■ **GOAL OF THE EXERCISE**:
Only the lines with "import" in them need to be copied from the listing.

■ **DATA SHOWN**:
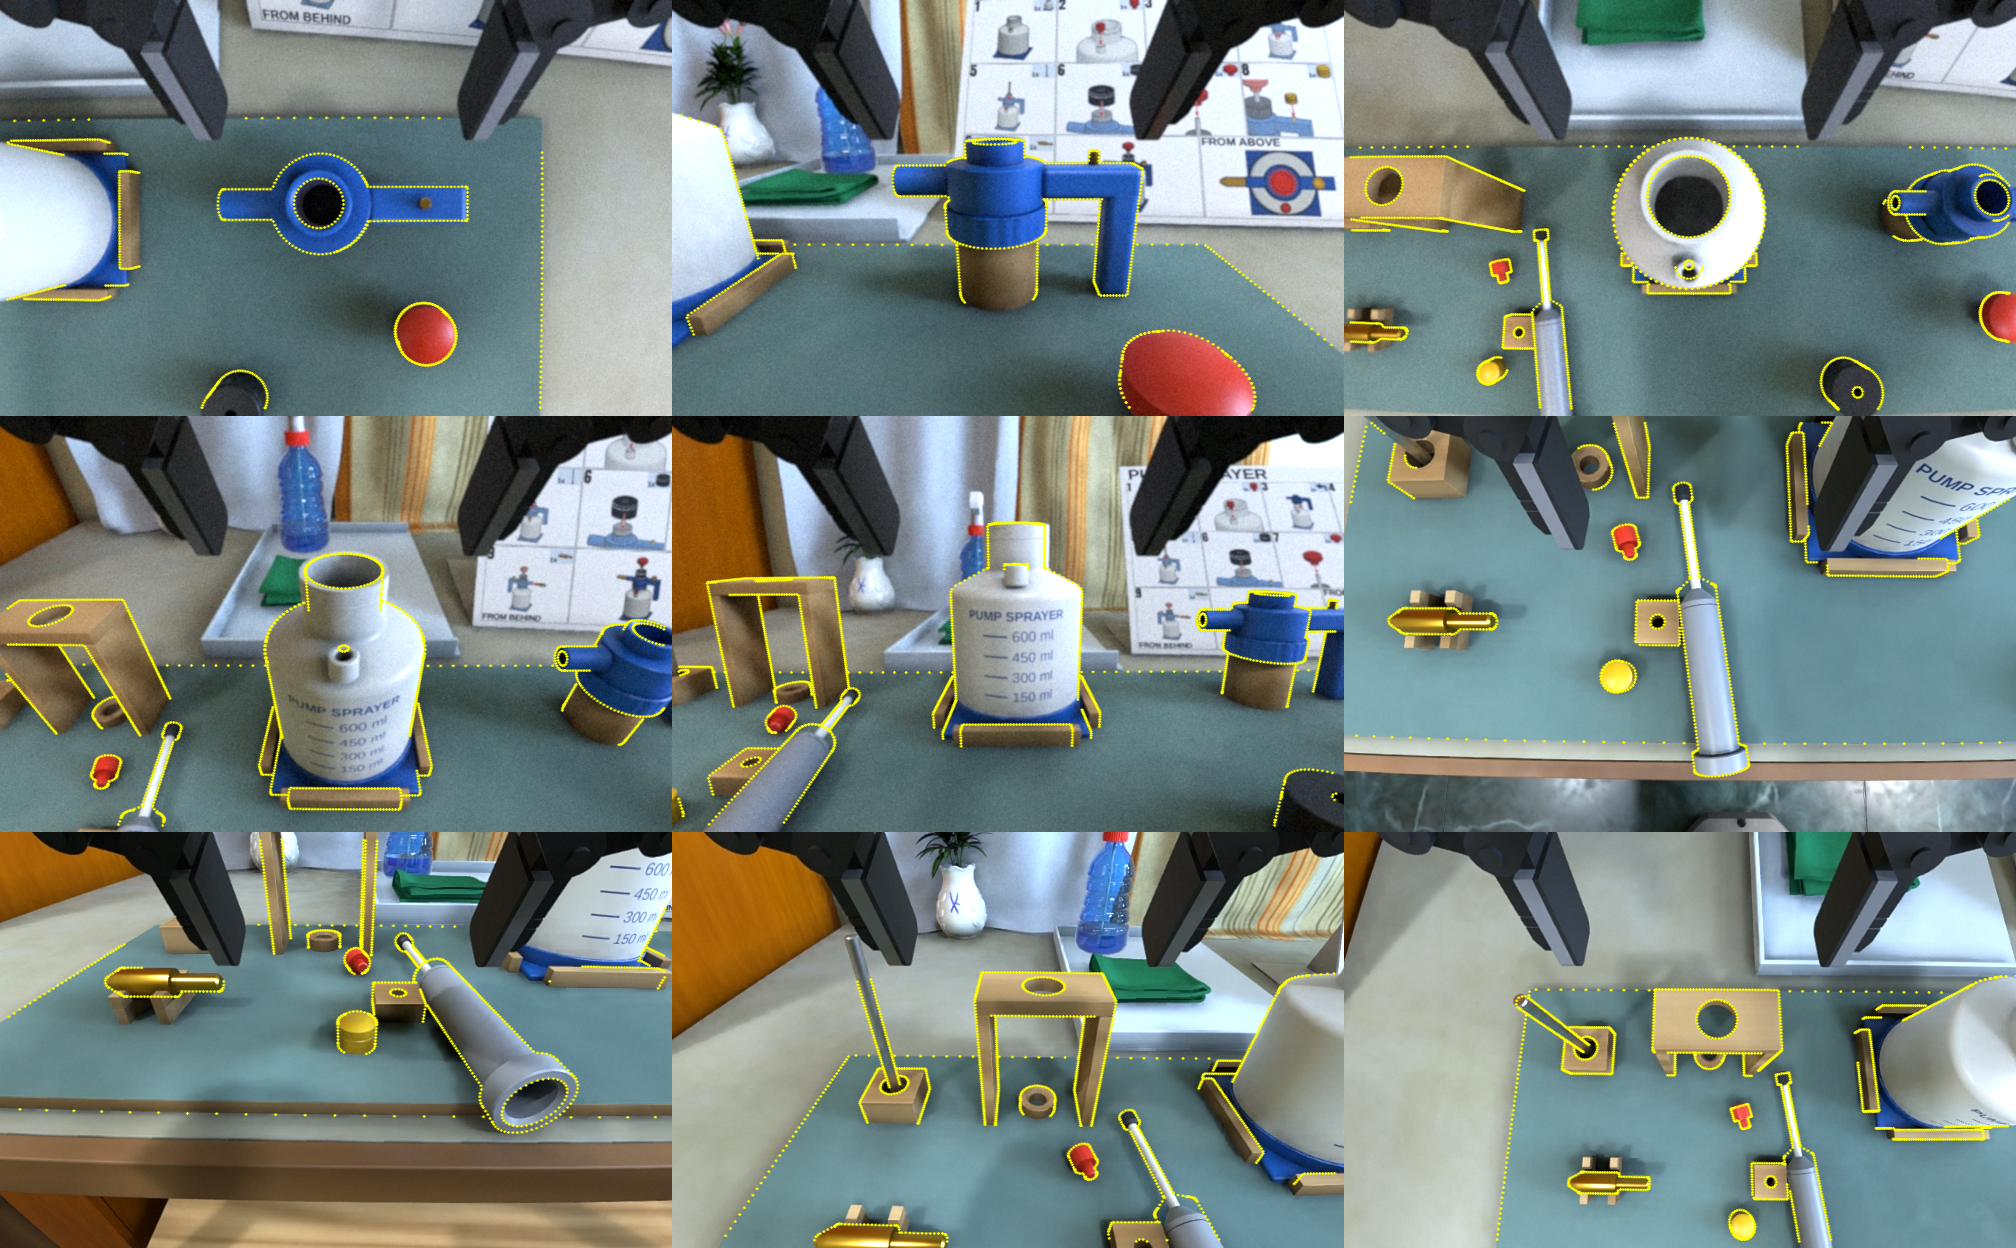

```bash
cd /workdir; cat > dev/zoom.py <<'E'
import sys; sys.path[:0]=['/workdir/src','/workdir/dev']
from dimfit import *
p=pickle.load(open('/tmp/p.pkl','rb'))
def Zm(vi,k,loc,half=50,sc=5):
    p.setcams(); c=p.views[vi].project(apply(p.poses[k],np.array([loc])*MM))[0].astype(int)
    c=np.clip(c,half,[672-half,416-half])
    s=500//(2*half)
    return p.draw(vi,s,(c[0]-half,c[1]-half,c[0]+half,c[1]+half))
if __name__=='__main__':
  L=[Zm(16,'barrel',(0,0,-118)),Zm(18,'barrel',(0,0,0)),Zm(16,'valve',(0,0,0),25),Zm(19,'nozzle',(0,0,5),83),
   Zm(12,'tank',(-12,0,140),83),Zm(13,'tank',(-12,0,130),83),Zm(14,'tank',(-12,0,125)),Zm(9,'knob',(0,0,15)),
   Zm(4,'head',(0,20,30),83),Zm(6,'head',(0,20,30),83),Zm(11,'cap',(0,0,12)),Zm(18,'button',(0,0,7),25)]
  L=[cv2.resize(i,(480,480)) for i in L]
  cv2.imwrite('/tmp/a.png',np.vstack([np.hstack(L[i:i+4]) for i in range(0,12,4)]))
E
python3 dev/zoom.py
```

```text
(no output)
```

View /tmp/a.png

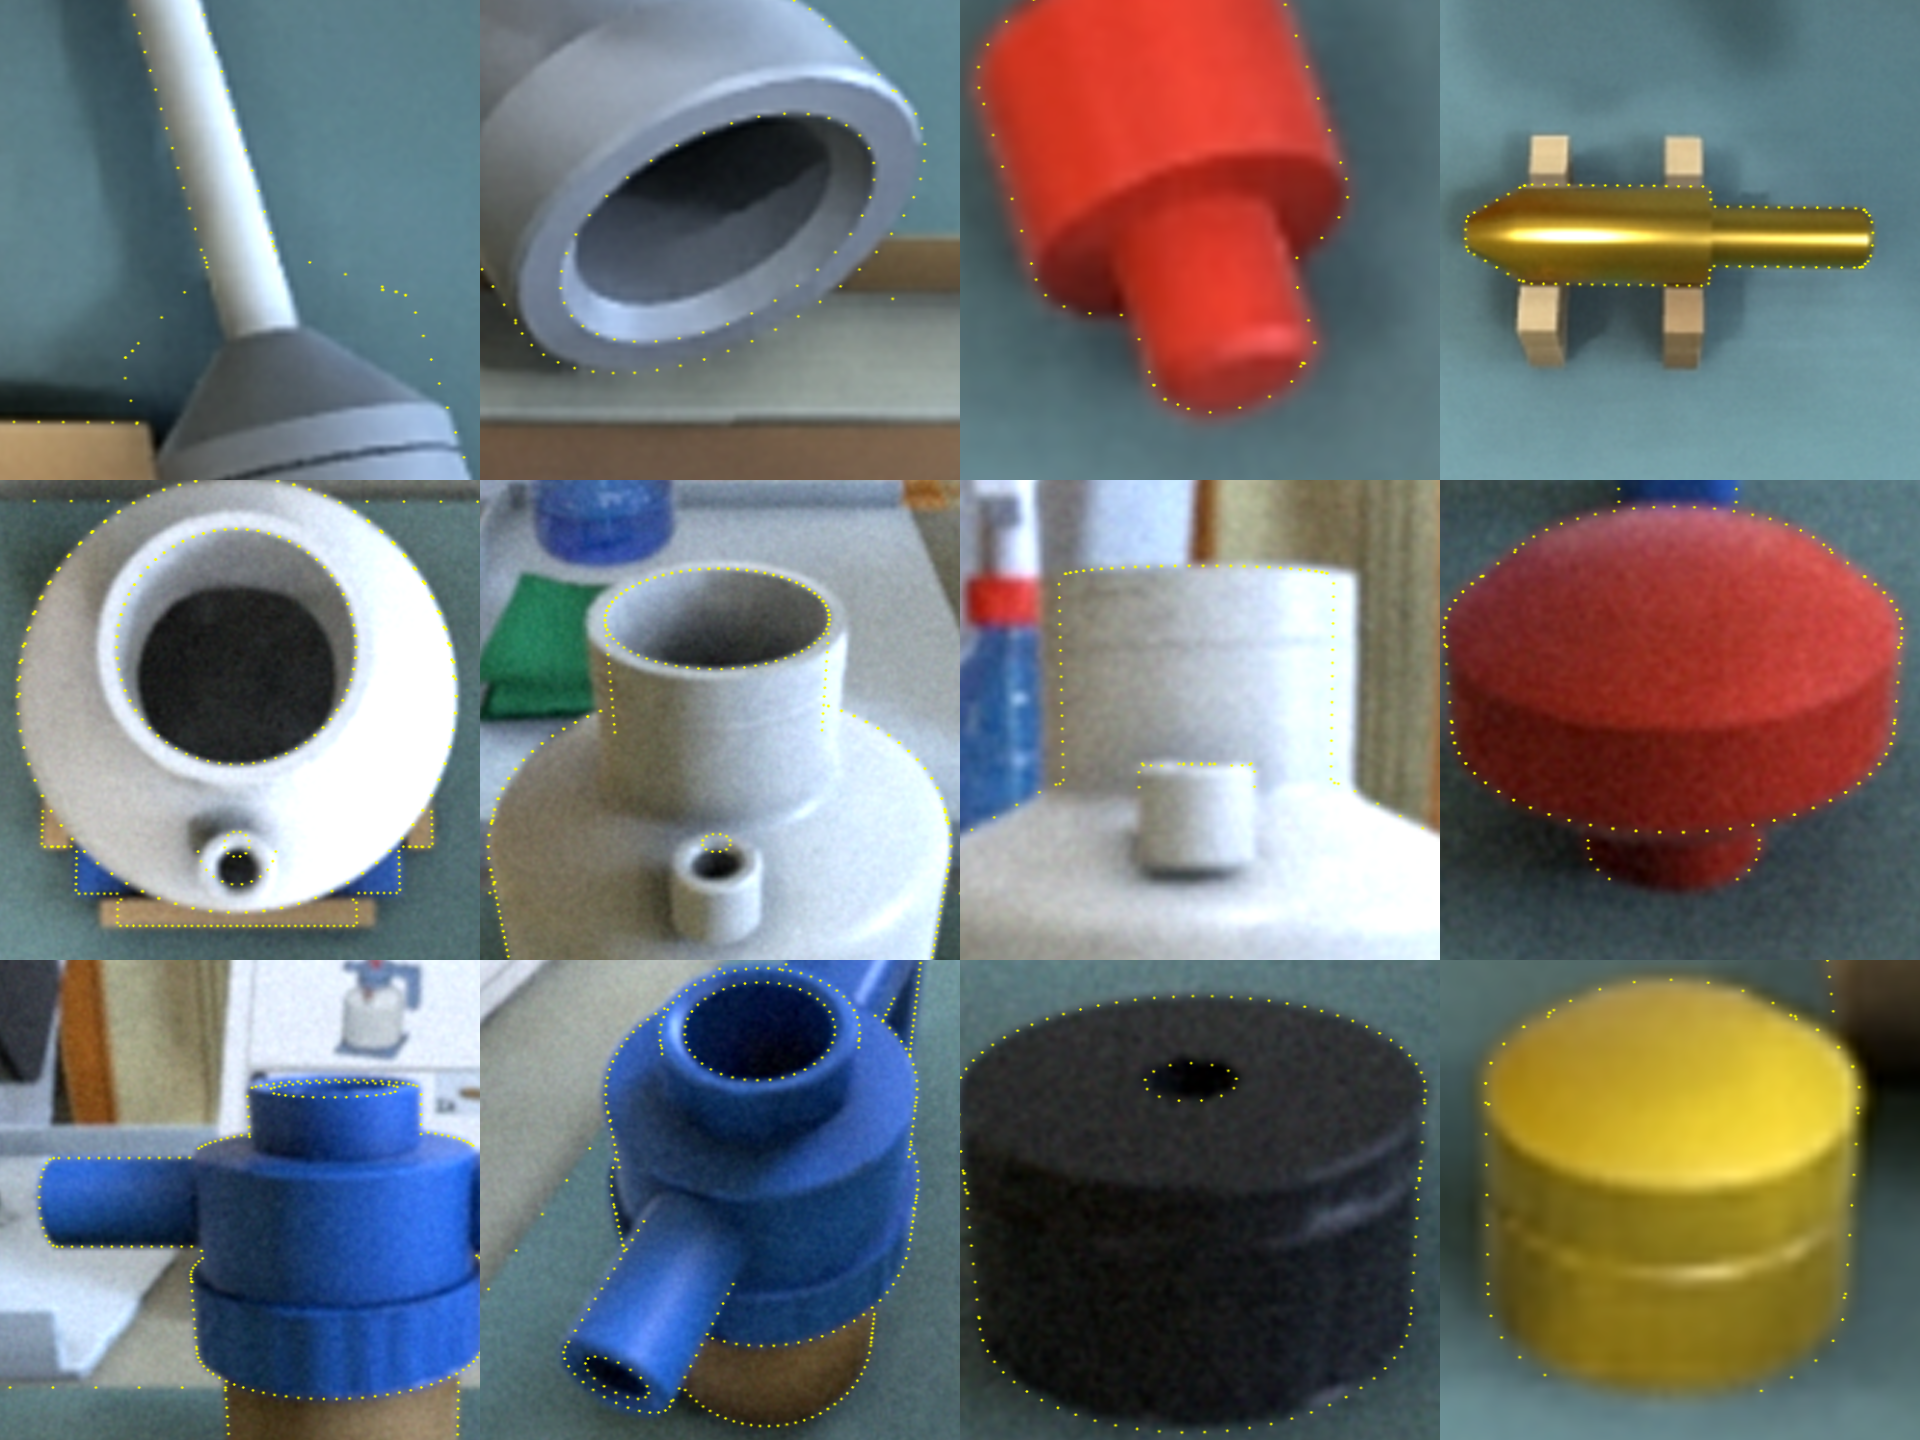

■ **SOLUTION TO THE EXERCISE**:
import sys; sys.path[:0]=['/workdir/src','/workdir/dev']
from dimfit import *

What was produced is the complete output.